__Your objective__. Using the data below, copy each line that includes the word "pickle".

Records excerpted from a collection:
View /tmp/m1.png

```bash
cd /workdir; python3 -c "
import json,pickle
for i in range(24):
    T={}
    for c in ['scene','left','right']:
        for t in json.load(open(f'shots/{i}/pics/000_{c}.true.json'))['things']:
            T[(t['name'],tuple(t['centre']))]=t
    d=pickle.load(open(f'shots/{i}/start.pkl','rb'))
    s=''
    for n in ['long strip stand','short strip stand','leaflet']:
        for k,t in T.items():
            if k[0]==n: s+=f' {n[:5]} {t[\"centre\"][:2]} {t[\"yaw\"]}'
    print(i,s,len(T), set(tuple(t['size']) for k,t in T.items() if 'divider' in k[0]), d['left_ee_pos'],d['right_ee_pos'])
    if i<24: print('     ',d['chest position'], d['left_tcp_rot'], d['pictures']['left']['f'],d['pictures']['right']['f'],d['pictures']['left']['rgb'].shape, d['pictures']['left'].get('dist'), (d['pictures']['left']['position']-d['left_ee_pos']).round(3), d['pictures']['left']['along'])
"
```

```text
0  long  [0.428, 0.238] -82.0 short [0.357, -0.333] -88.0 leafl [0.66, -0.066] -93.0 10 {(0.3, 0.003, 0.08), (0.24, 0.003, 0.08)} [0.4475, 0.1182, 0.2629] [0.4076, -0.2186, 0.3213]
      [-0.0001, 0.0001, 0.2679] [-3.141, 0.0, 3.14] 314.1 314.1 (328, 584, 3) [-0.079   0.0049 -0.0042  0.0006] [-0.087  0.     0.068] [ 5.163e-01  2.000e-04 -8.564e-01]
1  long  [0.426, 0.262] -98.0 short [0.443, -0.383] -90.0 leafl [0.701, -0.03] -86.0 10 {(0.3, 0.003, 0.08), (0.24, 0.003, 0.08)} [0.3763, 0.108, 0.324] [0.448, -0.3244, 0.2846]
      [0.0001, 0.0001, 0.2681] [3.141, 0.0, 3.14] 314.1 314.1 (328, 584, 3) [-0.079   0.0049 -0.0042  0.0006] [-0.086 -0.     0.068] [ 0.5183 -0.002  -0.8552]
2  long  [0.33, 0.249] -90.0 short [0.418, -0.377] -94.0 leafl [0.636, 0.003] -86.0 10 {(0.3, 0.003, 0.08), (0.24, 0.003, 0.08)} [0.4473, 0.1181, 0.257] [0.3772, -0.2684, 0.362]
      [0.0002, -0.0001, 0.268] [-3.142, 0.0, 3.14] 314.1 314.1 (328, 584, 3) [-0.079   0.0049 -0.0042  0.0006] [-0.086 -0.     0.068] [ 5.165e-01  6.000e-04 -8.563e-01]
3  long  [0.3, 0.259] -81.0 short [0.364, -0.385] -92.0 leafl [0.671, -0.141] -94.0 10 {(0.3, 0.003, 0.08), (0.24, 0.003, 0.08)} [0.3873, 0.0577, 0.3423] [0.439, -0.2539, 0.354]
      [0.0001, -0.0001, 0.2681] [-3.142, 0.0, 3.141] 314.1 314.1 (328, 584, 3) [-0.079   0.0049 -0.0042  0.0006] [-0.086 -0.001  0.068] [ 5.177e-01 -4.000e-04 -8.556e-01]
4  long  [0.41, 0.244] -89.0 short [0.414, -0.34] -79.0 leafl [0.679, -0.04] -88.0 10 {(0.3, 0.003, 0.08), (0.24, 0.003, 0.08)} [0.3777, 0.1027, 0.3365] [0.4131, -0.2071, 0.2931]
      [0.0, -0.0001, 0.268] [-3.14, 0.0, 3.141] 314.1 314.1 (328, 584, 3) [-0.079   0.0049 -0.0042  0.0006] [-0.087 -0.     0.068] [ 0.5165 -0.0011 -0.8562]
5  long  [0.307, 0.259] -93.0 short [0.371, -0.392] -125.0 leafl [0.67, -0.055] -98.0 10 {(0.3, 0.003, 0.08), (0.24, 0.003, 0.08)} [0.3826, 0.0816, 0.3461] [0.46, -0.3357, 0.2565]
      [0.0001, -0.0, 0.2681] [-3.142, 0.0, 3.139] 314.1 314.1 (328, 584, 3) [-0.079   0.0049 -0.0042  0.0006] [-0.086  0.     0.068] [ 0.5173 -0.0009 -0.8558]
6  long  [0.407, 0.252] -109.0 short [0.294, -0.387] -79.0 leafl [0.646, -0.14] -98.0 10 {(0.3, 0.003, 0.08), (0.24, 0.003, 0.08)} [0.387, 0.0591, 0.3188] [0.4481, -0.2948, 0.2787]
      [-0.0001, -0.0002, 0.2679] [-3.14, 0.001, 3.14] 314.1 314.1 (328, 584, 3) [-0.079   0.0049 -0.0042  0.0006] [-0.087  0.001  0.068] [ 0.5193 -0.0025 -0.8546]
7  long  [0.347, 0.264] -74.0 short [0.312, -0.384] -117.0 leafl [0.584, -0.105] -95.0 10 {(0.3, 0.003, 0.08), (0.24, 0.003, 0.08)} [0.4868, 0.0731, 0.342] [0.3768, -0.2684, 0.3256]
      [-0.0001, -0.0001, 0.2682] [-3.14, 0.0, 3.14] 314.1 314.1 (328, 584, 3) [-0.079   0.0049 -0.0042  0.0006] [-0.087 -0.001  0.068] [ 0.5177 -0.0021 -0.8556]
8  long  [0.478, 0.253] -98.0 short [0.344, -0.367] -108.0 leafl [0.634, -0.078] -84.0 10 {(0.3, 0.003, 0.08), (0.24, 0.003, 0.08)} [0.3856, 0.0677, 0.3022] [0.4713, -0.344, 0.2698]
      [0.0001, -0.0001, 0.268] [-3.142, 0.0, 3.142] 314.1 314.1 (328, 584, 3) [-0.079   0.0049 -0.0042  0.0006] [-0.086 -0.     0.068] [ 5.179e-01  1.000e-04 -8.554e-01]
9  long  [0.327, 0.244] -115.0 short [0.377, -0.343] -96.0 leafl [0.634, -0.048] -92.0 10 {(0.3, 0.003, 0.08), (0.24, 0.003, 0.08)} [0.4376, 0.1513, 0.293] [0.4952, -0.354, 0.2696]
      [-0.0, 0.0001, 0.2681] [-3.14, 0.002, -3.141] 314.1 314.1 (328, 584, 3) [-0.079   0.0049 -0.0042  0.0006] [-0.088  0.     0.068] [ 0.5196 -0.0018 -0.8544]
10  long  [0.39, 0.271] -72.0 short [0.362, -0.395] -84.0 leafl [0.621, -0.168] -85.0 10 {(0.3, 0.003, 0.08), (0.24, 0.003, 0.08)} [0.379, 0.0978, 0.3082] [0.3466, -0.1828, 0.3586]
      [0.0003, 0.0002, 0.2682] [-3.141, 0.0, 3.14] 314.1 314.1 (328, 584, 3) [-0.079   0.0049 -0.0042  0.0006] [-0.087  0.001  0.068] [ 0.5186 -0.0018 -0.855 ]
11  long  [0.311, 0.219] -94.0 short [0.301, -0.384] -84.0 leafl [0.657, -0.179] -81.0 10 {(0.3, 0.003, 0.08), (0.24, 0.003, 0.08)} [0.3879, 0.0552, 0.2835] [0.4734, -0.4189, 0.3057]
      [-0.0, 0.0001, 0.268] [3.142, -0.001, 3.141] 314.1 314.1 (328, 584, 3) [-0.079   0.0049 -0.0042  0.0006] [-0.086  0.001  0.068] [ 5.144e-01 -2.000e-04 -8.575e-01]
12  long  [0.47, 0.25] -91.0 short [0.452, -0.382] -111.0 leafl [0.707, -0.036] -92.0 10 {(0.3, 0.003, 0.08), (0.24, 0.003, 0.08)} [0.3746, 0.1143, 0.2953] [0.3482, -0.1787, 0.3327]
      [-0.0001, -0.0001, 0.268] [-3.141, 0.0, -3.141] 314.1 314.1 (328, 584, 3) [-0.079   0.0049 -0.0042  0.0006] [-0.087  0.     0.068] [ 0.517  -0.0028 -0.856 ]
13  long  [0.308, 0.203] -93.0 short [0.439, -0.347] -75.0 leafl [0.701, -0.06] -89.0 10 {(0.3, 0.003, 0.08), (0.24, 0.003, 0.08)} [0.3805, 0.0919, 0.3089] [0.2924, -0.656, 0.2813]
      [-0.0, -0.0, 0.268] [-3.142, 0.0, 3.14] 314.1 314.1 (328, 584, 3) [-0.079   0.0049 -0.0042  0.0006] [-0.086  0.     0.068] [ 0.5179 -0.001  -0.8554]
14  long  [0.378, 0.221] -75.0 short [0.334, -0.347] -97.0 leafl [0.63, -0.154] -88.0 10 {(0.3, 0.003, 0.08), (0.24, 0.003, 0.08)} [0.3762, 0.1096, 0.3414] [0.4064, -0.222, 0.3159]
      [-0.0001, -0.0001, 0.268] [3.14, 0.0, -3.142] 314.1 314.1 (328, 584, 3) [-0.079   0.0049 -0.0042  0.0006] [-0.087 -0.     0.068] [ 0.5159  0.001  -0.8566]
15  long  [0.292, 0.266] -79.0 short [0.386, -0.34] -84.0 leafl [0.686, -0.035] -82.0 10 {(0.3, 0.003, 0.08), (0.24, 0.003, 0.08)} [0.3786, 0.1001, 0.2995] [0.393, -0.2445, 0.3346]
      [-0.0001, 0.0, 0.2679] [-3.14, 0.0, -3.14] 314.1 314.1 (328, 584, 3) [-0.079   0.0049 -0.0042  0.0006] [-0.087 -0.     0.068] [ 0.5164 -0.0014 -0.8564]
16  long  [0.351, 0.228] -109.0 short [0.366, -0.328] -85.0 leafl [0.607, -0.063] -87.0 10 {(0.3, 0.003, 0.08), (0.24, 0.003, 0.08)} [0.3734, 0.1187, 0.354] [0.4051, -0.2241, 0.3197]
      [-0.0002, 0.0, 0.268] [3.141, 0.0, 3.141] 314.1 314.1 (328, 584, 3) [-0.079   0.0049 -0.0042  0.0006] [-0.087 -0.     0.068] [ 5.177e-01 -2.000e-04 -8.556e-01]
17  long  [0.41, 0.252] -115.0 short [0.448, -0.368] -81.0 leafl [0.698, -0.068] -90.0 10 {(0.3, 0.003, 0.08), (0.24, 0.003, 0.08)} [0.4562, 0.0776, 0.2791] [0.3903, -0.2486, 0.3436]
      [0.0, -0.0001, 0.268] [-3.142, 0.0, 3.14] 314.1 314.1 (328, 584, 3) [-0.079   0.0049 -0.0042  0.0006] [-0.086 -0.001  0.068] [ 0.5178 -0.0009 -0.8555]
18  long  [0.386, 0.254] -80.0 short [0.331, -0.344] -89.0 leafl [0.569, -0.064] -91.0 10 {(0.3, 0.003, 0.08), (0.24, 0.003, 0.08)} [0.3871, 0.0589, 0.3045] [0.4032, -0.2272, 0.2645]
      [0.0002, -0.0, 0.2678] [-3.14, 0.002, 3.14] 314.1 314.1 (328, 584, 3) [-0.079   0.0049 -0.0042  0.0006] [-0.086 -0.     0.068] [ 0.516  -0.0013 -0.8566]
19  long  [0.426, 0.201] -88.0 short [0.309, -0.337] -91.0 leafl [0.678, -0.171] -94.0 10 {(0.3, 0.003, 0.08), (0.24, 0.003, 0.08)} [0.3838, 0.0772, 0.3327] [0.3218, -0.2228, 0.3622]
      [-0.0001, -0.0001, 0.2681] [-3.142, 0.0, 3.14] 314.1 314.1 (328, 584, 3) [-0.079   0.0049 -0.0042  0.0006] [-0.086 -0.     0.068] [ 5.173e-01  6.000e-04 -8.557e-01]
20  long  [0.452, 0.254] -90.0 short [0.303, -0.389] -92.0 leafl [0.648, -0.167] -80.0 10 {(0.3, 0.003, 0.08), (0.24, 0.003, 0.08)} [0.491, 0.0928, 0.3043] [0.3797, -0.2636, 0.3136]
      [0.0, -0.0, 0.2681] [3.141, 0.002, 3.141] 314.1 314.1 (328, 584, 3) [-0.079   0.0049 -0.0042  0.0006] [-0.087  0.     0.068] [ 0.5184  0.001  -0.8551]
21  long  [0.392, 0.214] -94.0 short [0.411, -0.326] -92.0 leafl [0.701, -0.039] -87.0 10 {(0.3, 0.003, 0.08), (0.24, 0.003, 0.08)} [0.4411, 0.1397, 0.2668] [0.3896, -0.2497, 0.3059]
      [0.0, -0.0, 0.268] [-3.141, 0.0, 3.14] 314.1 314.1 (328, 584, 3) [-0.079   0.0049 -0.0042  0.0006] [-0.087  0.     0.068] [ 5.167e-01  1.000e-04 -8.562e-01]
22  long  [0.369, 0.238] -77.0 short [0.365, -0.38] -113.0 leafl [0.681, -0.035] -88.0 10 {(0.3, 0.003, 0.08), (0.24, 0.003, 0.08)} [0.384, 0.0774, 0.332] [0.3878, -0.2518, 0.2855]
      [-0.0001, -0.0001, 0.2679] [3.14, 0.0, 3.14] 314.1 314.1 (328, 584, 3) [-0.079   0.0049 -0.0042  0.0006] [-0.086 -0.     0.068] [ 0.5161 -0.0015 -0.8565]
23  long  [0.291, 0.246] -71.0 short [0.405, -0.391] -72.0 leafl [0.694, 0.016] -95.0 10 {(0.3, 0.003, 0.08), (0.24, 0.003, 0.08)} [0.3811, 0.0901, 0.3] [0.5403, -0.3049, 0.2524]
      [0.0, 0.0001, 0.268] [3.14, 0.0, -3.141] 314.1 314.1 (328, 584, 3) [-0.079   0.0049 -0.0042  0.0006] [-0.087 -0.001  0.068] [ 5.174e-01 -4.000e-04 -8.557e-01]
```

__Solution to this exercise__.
import json,pickle
    d=pickle.load(open(f'shots/{i}/start.pkl','rb'))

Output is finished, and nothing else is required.